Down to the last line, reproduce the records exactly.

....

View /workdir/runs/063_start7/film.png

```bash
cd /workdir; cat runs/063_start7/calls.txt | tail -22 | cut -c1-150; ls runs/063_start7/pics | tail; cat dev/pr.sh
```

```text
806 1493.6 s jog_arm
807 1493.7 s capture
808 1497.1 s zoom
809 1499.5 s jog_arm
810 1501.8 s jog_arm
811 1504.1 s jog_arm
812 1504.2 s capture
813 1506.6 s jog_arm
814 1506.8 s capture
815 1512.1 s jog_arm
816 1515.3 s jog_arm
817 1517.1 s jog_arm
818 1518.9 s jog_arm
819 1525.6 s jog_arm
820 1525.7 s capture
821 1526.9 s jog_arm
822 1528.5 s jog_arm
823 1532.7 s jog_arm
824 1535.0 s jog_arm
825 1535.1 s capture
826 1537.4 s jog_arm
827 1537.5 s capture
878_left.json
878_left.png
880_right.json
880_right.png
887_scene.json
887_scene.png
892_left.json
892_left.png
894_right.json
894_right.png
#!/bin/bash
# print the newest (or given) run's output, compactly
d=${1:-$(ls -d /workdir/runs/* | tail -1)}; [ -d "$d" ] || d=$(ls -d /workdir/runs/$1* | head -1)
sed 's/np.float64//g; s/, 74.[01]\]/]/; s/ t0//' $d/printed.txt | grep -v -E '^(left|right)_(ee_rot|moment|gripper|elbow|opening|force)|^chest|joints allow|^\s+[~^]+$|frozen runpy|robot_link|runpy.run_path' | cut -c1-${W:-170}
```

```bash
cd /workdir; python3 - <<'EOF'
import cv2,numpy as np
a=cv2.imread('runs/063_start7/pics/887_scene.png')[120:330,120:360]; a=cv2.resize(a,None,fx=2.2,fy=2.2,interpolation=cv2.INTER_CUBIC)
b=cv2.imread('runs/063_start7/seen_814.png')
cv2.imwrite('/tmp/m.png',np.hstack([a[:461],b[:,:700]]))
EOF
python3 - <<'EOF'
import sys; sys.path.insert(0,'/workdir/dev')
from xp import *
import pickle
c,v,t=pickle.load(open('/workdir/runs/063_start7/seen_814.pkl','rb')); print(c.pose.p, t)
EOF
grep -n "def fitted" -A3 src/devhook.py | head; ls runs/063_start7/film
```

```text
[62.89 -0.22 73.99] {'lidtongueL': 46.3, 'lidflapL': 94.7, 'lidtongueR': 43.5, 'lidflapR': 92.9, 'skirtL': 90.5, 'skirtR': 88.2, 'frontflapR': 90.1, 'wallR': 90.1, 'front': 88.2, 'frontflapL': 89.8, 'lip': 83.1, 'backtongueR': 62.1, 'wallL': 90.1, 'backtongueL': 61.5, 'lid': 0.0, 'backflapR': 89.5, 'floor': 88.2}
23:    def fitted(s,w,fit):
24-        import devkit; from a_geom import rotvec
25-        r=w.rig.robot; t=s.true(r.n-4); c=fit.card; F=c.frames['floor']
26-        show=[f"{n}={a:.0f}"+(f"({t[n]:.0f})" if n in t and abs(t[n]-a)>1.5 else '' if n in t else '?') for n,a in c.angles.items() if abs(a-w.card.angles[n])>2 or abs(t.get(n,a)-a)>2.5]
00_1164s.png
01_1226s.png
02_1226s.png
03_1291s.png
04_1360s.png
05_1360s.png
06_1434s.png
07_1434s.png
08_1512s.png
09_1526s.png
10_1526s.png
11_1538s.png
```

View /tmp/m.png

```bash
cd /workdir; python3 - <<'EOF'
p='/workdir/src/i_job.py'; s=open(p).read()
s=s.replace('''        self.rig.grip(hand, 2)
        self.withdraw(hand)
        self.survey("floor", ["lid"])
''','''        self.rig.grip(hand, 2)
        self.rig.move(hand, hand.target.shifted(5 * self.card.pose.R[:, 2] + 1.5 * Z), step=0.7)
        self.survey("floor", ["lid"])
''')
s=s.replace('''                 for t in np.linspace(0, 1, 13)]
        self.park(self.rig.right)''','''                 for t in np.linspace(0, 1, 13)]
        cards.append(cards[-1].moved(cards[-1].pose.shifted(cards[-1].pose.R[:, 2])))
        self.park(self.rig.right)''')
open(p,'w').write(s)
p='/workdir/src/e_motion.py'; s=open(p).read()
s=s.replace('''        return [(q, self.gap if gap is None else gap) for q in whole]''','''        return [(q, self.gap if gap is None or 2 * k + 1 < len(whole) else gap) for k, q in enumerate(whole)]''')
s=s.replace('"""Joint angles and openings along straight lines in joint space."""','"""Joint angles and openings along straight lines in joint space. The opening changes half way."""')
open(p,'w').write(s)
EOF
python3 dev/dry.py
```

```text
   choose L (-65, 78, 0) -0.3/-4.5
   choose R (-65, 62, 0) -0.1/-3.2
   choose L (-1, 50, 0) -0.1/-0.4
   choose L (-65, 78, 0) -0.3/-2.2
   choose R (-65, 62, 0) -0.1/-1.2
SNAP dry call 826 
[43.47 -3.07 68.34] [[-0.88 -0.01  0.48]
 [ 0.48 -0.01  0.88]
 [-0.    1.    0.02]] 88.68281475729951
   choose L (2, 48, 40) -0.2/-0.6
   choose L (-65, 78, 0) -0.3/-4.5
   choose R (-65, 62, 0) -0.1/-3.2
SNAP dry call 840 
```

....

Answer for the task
View /workdir/runs/063_start7/film.png

```bash
cd /workdir; cat runs/063_start7/calls.txt | tail -22 | cut -c1-150; ls runs/063_start7/pics | tail; cat dev/pr.sh
```

```text
806 1493.6 s jog_arm
807 1493.7 s capture
808 1497.1 s zoom
809 1499.5 s jog_arm
810 1501.8 s jog_arm
811 1504.1 s jog_arm
812 1504.2 s capture
813 1506.6 s jog_arm
814 1506.8 s capture
815 1512.1 s jog_arm
816 1515.3 s jog_arm
817 1517.1 s jog_arm
818 1518.9 s jog_arm
819 1525.6 s jog_arm
820 1525.7 s capture
821 1526.9 s jog_arm
822 1528.5 s jog_arm
823 1532.7 s jog_arm
824 1535.0 s jog_arm
825 1535.1 s capture
826 1537.4 s jog_arm
827 1537.5 s capture
878_left.json
878_left.png
880_right.json
880_right.png
887_scene.json
887_scene.png
892_left.json
892_left.png
894_right.json
894_right.png
#!/bin/bash
# print the newest (or given) run's output, compactly
d=${1:-$(ls -d /workdir/runs/* | tail -1)}; [ -d "$d" ] || d=$(ls -d /workdir/runs/$1* | head -1)
sed 's/np.float64//g; s/, 74.[01]\]/]/; s/ t0//' $d/printed.txt | grep -v -E '^(left|right)_(ee_rot|moment|gripper|elbow|opening|force)|^chest|joints allow|^\s+[~^]+$|frozen runpy|robot_link|runpy.run_path' | cut -c1-${W:-170}
```

```bash
cd /workdir; python3 - <<'EOF'
import cv2,numpy as np
a=cv2.imread('runs/063_start7/pics/887_scene.png')[120:330,120:360]; a=cv2.resize(a,None,fx=2.2,fy=2.2,interpolation=cv2.INTER_CUBIC)
b=cv2.imread('runs/063_start7/seen_814.png')
cv2.imwrite('/tmp/m.png',np.hstack([a[:461],b[:,:700]]))
EOF
python3 - <<'EOF'
import sys; sys.path.insert(0,'/workdir/dev')
from xp import *
import pickle
c,v,t=pickle.load(open('/workdir/runs/063_start7/seen_814.pkl','rb')); print(c.pose.p, t)
EOF
grep -n "def fitted" -A3 src/devhook.py | head; ls runs/063_start7/film
```

```text
[62.89 -0.22 73.99] {'lidtongueL': 46.3, 'lidflapL': 94.7, 'lidtongueR': 43.5, 'lidflapR': 92.9, 'skirtL': 90.5, 'skirtR': 88.2, 'frontflapR': 90.1, 'wallR': 90.1, 'front': 88.2, 'frontflapL': 89.8, 'lip': 83.1, 'backtongueR': 62.1, 'wallL': 90.1, 'backtongueL': 61.5, 'lid': 0.0, 'backflapR': 89.5, 'floor': 88.2}
23:    def fitted(s,w,fit):
24-        import devkit; from a_geom import rotvec
25-        r=w.rig.robot; t=s.true(r.n-4); c=fit.card; F=c.frames['floor']
26-        show=[f"{n}={a:.0f}"+(f"({t[n]:.0f})" if n in t and abs(t[n]-a)>1.5 else '' if n in t else '?') for n,a in c.angles.items() if abs(a-w.card.angles[n])>2 or abs(t.get(n,a)-a)>2.5]
00_1164s.png
01_1226s.png
02_1226s.png
03_1291s.png
04_1360s.png
05_1360s.png
06_1434s.png
07_1434s.png
08_1512s.png
09_1526s.png
10_1526s.png
11_1538s.png
```

View /tmp/m.png

```bash
cd /workdir; python3 - <<'EOF'
p='/workdir/src/i_job.py'; s=open(p).read()
s=s.replace('''        self.rig.grip(hand, 2)
        self.withdraw(hand)
        self.survey("floor", ["lid"])
''','''        self.rig.grip(hand, 2)
        self.rig.move(hand, hand.target.shifted(5 * self.card.pose.R[:, 2] + 1.5 * Z), step=0.7)
        self.survey("floor", ["lid"])
''')
s=s.replace('''                 for t in np.linspace(0, 1, 13)]
        self.park(self.rig.right)''','''                 for t in np.linspace(0, 1, 13)]
        cards.append(cards[-1].moved(cards[-1].pose.shifted(cards[-1].pose.R[:, 2])))
        self.park(self.rig.right)''')
open(p,'w').write(s)
p='/workdir/src/e_motion.py'; s=open(p).read()
s=s.replace('''        return [(q, self.gap if gap is None else gap) for q in whole]''','''        return [(q, self.gap if gap is None or 2 * k + 1 < len(whole) else gap) for k, q in enumerate(whole)]''')
s=s.replace('"""Joint angles and openings along straight lines in joint space."""','"""Joint angles and openings along straight lines in joint space. The opening changes half way."""')
open(p,'w').write(s)
EOF
python3 dev/dry.py
```

```text
   choose L (-65, 78, 0) -0.3/-4.5
   choose R (-65, 62, 0) -0.1/-3.2
   choose L (-1, 50, 0) -0.1/-0.4
   choose L (-65, 78, 0) -0.3/-2.2
   choose R (-65, 62, 0) -0.1/-1.2
SNAP dry call 826 
[43.47 -3.07 68.34] [[-0.88 -0.01  0.48]
 [ 0.48 -0.01  0.88]
 [-0.    1.    0.02]] 88.68281475729951
   choose L (2, 48, 40) -0.2/-0.6
   choose L (-65, 78, 0) -0.3/-4.5
   choose R (-65, 62, 0) -0.1/-3.2
SNAP dry call 840 
```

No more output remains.